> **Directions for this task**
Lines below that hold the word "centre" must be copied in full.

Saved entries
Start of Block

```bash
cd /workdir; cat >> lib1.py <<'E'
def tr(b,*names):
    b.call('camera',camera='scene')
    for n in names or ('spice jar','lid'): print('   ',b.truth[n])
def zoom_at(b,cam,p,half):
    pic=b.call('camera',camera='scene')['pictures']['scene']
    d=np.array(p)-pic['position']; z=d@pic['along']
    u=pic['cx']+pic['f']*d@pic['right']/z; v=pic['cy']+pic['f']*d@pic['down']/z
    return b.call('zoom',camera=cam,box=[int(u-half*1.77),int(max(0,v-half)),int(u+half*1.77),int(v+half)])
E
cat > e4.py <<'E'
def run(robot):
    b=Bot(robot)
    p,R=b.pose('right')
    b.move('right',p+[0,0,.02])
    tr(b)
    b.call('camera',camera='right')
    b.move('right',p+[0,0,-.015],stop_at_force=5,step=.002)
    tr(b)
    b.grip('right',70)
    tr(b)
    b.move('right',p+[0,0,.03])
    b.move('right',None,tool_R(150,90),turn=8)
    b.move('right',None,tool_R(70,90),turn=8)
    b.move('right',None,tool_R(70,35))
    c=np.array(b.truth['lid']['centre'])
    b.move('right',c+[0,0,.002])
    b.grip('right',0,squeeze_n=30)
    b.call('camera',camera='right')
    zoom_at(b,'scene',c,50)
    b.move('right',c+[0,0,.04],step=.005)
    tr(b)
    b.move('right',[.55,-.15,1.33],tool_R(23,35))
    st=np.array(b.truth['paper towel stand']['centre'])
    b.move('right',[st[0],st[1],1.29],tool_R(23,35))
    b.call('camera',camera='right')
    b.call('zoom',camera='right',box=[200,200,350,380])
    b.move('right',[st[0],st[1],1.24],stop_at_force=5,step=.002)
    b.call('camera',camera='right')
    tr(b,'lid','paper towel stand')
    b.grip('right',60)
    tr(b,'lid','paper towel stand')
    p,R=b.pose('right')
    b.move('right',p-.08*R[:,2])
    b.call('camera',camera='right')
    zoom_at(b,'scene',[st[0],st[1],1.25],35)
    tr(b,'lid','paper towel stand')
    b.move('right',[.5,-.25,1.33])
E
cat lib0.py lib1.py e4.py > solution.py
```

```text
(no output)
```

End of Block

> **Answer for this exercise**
    c=np.array(b.truth['lid']['centre'])
    st=np.array(b.truth['paper towel stand']['centre'])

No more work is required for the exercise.